Pour le tribunal, la réglementation (AR n° 230) contient d’une série de dispositions spécifiques, notamment en ce qui concerne la rupture, et prévoit diverses obligations qui seraient incontestablement superflues si le contrat de stage était un contrat de travail (le tribunal vise ainsi l’obligation pour le stagiaire de se conformer à la réglementation du temps de travail et aux autres conditions de travail, ainsi que la possibilité d’obtenir un préavis réduit et, enfin, la compétence matérielle des tribunaux du travail est explicitement rappelée.
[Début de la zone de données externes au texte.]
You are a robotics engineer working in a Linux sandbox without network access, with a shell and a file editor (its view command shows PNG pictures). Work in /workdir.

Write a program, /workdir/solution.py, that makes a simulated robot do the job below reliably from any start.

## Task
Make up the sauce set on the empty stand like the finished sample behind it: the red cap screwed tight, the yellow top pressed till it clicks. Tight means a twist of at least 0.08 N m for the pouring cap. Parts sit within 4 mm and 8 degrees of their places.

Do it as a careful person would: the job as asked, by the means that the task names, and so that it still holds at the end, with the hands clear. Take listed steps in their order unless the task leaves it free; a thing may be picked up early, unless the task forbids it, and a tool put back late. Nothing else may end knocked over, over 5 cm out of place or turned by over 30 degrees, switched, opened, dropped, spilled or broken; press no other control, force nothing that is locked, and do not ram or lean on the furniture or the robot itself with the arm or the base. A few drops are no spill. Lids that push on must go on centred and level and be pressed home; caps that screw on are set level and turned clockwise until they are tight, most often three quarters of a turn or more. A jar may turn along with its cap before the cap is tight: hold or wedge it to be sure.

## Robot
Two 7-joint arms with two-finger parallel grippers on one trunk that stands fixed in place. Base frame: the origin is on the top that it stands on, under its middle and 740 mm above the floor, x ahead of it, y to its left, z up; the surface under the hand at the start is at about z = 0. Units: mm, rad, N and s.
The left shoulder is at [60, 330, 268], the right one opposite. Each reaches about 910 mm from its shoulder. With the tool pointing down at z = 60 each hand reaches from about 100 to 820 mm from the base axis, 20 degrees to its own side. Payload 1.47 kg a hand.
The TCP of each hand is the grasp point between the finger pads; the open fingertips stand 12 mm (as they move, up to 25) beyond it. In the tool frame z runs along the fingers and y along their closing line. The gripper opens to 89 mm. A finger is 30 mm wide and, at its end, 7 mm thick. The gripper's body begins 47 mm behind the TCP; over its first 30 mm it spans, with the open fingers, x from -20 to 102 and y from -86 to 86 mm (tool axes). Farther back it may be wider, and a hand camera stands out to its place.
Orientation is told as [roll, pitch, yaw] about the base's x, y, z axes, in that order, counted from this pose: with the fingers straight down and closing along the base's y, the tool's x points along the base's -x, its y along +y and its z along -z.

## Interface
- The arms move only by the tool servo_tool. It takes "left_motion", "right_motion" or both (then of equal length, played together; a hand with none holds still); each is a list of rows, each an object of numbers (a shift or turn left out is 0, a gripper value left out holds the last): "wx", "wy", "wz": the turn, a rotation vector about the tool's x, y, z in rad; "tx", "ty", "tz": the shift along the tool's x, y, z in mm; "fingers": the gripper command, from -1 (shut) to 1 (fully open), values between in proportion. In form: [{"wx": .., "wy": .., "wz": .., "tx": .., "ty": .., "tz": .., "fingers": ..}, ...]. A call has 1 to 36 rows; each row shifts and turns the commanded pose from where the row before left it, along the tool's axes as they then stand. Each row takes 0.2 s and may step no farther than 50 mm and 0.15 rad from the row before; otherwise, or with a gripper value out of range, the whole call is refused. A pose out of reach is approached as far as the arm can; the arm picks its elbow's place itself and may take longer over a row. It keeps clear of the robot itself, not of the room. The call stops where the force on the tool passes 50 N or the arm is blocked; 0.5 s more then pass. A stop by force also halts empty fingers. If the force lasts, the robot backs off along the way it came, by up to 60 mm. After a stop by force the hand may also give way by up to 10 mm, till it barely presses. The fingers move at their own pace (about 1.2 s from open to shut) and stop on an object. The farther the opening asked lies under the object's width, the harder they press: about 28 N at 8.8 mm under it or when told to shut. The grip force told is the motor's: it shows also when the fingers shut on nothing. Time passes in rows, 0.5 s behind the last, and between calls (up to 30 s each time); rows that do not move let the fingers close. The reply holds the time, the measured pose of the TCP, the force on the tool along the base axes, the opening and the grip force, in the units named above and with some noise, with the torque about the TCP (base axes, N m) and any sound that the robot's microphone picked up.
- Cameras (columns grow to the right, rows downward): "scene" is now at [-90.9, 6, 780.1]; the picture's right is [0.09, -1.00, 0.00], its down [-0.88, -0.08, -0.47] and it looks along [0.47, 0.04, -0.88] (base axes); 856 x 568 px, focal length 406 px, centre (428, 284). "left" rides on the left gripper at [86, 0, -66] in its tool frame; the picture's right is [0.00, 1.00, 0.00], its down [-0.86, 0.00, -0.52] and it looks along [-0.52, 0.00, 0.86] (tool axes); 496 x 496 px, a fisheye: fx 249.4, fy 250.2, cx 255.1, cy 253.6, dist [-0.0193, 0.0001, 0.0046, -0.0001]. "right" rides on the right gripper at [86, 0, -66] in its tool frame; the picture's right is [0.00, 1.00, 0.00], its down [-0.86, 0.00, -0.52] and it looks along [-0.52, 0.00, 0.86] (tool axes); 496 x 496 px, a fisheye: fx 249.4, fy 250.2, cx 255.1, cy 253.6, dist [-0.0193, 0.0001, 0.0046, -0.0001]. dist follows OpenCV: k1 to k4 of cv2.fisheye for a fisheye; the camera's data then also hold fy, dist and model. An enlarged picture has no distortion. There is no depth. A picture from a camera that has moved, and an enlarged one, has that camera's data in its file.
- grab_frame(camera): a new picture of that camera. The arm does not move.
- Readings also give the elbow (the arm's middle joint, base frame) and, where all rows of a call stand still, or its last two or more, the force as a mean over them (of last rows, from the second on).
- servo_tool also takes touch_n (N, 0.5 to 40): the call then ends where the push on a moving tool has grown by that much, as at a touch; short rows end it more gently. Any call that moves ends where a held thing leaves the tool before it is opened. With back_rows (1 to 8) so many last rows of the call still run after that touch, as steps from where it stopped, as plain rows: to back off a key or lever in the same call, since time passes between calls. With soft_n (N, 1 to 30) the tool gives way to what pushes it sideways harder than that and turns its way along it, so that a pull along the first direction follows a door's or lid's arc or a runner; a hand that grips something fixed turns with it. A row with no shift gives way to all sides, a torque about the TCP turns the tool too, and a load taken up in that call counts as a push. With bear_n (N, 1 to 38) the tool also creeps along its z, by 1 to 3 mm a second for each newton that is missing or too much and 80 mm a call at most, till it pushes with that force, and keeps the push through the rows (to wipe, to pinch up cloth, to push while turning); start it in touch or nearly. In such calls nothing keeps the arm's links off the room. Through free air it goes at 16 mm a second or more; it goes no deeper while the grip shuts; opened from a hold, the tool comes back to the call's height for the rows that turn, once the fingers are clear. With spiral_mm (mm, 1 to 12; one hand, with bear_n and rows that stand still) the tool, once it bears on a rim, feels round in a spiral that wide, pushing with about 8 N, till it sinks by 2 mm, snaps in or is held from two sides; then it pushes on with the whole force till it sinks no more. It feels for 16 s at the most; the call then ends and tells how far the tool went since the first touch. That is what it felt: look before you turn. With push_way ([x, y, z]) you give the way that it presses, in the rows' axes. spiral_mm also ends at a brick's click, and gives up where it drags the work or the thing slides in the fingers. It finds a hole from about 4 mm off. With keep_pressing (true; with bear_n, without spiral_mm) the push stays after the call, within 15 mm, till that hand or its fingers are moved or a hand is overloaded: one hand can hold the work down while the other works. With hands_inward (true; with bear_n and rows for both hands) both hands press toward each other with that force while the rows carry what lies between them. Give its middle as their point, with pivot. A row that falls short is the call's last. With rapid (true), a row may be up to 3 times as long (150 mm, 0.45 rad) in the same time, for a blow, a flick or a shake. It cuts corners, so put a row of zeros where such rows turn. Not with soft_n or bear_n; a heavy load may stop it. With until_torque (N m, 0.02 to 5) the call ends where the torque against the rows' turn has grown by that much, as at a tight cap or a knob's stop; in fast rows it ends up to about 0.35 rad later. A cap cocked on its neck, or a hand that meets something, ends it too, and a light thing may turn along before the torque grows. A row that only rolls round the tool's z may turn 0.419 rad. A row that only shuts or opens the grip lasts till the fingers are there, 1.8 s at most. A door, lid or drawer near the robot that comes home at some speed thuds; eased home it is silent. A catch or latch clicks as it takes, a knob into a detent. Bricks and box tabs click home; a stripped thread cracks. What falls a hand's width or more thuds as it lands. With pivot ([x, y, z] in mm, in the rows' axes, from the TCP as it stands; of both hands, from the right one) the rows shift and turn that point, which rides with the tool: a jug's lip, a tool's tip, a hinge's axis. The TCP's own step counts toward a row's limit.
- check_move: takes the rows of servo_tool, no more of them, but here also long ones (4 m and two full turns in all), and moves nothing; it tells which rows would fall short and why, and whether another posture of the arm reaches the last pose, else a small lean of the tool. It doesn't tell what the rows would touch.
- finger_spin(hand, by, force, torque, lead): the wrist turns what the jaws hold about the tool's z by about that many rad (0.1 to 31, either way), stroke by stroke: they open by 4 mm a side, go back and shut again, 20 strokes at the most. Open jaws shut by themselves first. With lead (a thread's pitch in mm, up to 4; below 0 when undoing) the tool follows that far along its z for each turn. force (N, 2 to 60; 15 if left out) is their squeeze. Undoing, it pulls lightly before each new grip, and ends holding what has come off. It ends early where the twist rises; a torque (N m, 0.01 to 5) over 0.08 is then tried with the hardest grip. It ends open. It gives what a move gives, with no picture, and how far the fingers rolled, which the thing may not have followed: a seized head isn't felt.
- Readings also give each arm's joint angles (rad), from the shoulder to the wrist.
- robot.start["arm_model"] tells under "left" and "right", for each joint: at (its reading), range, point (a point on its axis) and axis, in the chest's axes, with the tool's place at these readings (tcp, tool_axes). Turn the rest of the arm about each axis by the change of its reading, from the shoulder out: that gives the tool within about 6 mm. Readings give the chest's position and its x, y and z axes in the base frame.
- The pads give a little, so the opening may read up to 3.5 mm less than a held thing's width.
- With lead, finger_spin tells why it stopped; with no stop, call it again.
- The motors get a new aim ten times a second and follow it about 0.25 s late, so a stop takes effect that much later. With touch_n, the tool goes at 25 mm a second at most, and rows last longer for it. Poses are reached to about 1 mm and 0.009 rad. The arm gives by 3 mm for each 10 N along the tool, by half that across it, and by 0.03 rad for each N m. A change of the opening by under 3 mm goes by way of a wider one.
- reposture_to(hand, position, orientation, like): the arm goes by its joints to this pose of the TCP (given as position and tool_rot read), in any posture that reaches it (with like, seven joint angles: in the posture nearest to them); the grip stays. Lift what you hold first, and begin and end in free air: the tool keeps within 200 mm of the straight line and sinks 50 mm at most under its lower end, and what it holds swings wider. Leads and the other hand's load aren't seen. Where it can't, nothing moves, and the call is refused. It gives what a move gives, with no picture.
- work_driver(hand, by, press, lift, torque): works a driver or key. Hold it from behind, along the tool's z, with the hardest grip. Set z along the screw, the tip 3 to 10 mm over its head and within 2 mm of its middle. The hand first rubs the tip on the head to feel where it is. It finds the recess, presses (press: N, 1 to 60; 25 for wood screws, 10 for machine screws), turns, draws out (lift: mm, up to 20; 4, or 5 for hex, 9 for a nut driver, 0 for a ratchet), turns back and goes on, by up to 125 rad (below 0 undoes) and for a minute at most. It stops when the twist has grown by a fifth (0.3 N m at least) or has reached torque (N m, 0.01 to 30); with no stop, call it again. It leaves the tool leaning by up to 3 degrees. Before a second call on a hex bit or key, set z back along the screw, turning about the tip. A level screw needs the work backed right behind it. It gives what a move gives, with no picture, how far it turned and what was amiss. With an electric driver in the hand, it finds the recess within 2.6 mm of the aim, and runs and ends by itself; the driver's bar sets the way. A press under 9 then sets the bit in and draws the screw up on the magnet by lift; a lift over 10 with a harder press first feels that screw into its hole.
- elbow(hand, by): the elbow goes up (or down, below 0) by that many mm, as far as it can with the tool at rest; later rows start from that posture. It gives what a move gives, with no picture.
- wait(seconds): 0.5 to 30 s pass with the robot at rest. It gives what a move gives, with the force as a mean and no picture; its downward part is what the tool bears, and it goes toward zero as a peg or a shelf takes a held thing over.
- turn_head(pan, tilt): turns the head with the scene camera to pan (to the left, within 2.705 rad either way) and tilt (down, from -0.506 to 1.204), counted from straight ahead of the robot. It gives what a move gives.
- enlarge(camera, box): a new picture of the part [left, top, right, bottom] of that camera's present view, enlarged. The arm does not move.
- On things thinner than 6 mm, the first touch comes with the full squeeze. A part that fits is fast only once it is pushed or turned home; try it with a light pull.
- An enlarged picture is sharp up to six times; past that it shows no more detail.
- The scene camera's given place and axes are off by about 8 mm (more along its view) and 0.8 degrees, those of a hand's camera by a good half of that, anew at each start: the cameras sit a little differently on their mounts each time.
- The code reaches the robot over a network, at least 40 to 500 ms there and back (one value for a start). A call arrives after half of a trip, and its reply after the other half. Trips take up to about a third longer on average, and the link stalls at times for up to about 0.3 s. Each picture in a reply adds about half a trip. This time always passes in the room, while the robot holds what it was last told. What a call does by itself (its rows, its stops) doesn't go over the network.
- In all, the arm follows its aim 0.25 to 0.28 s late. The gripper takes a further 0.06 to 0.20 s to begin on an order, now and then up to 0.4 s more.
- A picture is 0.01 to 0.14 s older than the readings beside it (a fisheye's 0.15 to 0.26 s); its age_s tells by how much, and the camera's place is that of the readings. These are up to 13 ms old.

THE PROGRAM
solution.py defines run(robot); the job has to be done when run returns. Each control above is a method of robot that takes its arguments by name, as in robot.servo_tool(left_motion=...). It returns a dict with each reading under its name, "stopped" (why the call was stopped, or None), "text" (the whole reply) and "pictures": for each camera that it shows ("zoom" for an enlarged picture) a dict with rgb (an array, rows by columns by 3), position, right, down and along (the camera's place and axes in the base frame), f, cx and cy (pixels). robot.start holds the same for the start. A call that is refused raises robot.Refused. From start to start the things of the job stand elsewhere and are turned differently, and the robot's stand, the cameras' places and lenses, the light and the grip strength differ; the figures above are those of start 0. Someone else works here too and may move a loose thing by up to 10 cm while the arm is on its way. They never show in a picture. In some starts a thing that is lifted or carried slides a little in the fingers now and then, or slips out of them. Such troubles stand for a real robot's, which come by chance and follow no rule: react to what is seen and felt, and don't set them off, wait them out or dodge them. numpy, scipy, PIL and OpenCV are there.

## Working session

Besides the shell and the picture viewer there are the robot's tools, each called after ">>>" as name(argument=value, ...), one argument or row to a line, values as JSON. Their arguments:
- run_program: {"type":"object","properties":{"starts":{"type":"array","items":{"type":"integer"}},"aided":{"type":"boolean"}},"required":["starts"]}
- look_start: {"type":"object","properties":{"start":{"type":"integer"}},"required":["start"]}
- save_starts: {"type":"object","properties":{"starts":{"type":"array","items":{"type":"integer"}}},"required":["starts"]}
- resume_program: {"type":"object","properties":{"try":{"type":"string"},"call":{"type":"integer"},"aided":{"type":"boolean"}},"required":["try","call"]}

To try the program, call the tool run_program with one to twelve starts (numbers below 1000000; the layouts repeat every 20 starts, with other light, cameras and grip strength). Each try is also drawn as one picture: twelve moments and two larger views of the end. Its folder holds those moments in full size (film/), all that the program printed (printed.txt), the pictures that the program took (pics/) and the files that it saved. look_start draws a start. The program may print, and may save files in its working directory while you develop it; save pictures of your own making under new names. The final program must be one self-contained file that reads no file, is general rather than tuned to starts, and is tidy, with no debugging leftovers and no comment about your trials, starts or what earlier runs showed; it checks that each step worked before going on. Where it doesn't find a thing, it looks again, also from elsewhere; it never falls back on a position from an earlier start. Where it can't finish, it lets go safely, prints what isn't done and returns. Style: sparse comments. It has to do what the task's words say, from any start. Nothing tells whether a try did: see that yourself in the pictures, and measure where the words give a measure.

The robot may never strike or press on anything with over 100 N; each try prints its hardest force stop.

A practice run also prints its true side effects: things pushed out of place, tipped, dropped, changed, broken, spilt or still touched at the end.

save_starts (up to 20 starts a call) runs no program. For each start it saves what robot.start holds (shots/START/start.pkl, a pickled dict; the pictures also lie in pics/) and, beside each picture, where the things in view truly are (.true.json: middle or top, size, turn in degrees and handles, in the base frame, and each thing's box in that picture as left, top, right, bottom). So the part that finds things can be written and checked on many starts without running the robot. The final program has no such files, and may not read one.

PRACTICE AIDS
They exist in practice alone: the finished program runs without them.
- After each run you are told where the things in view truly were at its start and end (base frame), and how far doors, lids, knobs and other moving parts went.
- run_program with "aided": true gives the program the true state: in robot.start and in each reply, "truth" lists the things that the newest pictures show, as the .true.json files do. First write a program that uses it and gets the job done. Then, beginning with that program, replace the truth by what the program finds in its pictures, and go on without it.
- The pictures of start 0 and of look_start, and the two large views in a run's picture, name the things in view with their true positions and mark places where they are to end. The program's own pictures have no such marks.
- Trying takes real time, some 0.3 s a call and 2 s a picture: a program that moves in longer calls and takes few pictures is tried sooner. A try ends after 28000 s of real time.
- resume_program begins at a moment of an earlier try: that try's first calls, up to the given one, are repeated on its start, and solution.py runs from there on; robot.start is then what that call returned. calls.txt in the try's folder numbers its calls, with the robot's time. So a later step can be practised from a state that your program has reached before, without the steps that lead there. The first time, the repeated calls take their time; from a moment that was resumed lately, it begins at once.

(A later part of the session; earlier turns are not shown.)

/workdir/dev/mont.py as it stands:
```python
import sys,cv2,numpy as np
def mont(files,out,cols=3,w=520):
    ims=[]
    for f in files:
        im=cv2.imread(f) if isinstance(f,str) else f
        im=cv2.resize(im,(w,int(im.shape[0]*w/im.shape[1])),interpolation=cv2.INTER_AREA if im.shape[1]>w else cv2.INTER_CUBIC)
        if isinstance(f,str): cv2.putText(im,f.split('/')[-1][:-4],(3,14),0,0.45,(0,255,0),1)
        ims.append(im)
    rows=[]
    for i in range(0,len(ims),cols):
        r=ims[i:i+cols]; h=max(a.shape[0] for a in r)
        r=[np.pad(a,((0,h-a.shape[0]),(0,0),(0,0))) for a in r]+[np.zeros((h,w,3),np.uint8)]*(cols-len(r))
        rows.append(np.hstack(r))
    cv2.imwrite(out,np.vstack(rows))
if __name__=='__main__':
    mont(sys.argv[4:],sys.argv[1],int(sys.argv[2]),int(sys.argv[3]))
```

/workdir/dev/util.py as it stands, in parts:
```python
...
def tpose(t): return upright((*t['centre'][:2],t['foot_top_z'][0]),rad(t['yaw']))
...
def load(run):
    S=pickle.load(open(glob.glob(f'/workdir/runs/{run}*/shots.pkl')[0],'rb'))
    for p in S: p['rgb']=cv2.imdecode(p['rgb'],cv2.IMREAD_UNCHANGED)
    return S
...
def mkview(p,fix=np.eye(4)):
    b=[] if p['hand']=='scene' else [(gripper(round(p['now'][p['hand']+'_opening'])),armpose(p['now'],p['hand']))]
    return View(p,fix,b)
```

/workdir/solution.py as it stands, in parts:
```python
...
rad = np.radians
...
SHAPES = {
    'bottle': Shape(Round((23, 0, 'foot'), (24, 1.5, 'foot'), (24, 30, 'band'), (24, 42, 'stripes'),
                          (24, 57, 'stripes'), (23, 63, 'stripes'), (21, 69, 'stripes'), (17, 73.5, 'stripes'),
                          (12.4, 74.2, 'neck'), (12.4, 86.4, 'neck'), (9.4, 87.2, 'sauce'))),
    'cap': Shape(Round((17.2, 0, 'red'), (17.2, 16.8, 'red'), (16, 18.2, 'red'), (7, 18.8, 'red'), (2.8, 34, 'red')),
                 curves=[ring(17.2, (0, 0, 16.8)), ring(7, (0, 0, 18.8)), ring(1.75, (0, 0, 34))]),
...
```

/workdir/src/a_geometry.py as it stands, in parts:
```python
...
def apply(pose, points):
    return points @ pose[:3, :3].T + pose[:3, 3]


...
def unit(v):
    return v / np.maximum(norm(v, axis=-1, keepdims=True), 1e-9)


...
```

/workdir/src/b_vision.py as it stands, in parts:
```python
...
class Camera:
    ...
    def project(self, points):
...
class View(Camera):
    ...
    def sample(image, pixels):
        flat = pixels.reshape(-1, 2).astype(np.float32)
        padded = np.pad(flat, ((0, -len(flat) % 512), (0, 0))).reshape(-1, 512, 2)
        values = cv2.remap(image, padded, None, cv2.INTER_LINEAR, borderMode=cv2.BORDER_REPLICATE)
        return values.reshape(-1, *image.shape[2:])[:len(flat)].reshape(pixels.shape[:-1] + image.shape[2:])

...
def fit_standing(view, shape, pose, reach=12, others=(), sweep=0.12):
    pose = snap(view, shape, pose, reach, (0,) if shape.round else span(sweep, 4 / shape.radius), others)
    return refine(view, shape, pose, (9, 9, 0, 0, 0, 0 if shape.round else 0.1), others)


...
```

Examinant ensuite l’article 21 de l’A.R. n° 230 (dont le contenu est rappelé supra et qui vise à rendre applicables les dispositions de la loi du 3 juillet 1978, sous réserve des dérogations prévues par l’arrêté royal), le tribunal estime qu’il ne contredit pas la thèse de la convention sui generis, les dispositions de la loi du 3 juillet 1978 étant supplétives par rapport à celles de l’arrêté royal. Elles ne concernent que l’obligation de conclure un contrat de stage par écrit au plus tard au moment de l’entrée en service du stagiaire (article 9 de la loi du 3 juillet 1978) ou celle de pouvoir mettre fin au contrat de stage pour un motif grave ou avant terme (article 35 et 40 de la loi du 3 juillet 1978).

Le tribunal estime dès lors que l’arrêté royal a organisé un régime de contrat dérogatoire au droit commun du contrat de travail (contrat sui generis), de sorte que les dispositions de la loi du 3 juillet 1978 limitant la succession dans le temps des contrats à durée déterminée sont inapplicables.

Enfin, le tribunal relève que la réglementation n’a pas prévu de sanctions lorsque sont conclus plus d’un contrat à durée déterminée à l’issue du contrat de stage.

Estimant dès lors que les contrats de stage ne peuvent être qualifiés de contrats de travail à durée déterminée, le tribunal conclut à la légalité de la rupture par arrivée du terme du second contrat à durée déterminée et rejette dès lors tant la demande d’indemnité compensatoire de préavis que celle visant les dommages et intérêts dans le cadre de l’assurance de groupe « hospitalisation et maladie grave ».

Intérêt de la décision

L’intérêt de la décision réside évidemment dans le point de droit tranché, à savoir la nature juridique du contrat de stage ONEm conclu en application de l’A.R. n° 230.

Relevons que cet arrêté royal est actuellement abrogé. La décision reste cependant d’actualité pour les litiges encore en cours sur cette base, mais également, pour les réglementations qui pourraient être similaires à celle de l’A.R. n° 230.